IIT-G scientists throw light on metastatic cancer cell movement

| TNN | Nov 28, 2018, 10:29 IST
GUWAHATI: A group of scientists from the Indian Institute of Technology, Guwahati (IIT), has demonstrated the movement of metastatic cancer cells - a development that can be very useful for biologists to understand the mystery of metastatic cell migration, spreading cancer in human body.

The breakthrough research work has been endorsed in the prestigious Scientific Reports published from London this week.

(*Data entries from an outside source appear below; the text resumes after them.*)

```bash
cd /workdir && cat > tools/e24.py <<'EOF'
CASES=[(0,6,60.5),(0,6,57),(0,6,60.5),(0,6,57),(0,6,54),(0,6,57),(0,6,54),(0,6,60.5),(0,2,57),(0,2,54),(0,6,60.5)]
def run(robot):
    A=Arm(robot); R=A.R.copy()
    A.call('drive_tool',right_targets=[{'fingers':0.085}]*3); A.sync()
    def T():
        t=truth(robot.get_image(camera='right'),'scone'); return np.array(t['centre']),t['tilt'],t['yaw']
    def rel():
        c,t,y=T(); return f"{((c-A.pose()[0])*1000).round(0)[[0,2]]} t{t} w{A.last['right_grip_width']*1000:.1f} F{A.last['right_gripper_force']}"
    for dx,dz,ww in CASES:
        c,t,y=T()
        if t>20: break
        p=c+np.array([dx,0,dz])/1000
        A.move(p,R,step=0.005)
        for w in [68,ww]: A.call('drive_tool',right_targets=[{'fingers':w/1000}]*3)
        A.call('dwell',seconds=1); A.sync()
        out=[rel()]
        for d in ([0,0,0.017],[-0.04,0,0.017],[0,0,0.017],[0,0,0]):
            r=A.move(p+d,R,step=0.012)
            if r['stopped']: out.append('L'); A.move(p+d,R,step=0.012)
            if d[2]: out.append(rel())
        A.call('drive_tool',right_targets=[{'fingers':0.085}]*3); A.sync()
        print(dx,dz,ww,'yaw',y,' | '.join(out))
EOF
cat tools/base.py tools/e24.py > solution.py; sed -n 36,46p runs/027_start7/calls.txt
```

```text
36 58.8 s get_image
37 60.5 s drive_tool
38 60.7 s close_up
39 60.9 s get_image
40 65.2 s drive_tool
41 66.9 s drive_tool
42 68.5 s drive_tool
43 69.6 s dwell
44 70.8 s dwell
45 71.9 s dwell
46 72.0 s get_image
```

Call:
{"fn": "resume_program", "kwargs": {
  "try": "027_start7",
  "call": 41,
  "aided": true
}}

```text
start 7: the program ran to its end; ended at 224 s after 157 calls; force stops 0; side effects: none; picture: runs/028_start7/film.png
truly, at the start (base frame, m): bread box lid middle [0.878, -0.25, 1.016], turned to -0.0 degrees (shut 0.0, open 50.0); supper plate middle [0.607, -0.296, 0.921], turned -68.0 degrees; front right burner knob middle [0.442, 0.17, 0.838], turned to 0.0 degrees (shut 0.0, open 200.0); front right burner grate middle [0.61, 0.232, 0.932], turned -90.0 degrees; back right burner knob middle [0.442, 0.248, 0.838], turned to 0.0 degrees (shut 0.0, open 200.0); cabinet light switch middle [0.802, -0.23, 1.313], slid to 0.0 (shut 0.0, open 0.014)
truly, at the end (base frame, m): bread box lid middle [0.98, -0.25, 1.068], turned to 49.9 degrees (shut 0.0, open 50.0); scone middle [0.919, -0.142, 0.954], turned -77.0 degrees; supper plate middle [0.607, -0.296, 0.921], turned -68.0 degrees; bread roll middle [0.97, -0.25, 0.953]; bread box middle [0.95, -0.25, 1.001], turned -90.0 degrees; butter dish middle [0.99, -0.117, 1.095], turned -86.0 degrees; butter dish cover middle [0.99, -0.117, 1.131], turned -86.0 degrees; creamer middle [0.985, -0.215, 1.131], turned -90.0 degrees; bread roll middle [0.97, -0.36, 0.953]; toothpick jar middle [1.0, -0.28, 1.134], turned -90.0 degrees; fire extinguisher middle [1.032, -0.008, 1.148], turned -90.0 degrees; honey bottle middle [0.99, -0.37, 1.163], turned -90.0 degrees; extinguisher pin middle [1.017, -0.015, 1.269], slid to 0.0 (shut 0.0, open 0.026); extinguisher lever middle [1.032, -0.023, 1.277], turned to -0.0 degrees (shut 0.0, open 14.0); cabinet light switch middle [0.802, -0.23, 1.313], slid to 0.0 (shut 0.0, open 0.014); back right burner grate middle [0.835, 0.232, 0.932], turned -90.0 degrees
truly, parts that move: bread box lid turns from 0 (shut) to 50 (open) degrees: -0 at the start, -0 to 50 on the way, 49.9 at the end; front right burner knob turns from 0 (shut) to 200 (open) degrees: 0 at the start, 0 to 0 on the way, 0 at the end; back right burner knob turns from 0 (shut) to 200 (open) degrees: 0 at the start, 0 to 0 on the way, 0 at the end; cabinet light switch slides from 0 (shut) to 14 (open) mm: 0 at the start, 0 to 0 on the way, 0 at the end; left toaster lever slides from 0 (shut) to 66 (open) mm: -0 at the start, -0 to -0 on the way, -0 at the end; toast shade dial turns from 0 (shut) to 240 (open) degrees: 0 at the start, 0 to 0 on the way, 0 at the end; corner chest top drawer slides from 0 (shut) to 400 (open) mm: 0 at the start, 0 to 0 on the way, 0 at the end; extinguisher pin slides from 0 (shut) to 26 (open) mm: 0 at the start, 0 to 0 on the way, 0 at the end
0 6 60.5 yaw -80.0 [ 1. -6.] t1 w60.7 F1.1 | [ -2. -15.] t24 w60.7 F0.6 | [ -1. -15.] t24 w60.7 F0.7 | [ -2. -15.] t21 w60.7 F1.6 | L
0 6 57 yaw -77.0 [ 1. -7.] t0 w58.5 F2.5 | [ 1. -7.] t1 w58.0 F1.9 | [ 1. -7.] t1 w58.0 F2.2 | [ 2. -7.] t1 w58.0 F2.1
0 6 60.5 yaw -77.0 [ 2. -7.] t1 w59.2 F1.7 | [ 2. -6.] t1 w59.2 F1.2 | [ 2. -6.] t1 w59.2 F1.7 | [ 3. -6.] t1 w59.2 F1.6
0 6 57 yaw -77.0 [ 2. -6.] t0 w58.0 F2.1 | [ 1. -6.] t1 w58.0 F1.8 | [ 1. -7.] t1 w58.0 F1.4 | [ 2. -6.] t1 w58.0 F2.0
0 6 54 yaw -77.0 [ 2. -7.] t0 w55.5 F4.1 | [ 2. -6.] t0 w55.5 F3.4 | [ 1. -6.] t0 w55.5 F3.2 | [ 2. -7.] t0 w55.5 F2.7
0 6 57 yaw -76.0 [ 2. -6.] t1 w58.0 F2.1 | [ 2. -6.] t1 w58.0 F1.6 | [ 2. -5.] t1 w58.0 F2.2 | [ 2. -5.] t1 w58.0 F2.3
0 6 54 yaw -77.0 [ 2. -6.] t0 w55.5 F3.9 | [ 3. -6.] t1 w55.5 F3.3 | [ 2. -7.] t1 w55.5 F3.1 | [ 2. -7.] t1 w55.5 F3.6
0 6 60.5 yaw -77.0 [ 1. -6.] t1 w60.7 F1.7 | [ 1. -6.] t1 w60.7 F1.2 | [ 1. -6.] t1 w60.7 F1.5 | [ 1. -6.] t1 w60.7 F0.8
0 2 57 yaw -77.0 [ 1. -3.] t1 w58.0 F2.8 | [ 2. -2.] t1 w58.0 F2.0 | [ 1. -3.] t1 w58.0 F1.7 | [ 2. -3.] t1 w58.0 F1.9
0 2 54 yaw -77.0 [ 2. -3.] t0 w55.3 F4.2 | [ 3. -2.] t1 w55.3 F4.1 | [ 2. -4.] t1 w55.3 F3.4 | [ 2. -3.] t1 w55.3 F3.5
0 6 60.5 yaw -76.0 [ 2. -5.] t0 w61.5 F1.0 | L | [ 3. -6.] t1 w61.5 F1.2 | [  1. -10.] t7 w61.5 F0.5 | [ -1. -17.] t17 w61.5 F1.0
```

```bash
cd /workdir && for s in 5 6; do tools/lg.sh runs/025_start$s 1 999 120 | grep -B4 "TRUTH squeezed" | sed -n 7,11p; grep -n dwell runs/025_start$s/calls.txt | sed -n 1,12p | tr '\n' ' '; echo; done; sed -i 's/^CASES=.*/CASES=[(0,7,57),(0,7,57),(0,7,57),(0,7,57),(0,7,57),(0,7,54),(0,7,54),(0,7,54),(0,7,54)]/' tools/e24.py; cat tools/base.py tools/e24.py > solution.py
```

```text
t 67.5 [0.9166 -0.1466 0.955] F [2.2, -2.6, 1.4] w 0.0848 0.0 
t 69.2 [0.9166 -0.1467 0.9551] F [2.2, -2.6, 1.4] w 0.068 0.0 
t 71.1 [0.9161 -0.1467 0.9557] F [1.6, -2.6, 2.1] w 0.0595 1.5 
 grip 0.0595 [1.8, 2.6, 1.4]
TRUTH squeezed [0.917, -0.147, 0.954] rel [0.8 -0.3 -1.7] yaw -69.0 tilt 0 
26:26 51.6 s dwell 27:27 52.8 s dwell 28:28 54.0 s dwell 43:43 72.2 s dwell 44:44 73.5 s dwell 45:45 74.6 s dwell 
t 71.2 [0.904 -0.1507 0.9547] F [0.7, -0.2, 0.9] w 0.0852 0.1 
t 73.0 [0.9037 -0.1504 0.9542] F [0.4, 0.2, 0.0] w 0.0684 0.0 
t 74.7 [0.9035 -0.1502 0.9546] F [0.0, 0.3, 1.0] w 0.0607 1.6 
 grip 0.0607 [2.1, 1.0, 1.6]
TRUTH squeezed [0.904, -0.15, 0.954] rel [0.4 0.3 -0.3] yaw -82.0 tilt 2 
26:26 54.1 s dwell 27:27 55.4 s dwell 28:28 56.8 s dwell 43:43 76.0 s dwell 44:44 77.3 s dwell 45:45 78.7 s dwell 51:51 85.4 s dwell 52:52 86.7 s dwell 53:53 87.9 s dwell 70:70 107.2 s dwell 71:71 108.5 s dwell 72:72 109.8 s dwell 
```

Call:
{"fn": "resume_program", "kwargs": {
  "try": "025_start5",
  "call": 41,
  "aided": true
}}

The interdisciplinary research, led by IIT-G director Gautam Biswas with his colleagues Siddhartha Sankar Ghosh of biosciences & bioengineering and Amaresh Dalal from mechanical engineering departments, for the first time performed experiments in a constricted microchannel, which is similar to human circulating system, to show movement of cancer cells at viable state. Binita Nath and Asif Raza, both PhD students, assisted them in the study.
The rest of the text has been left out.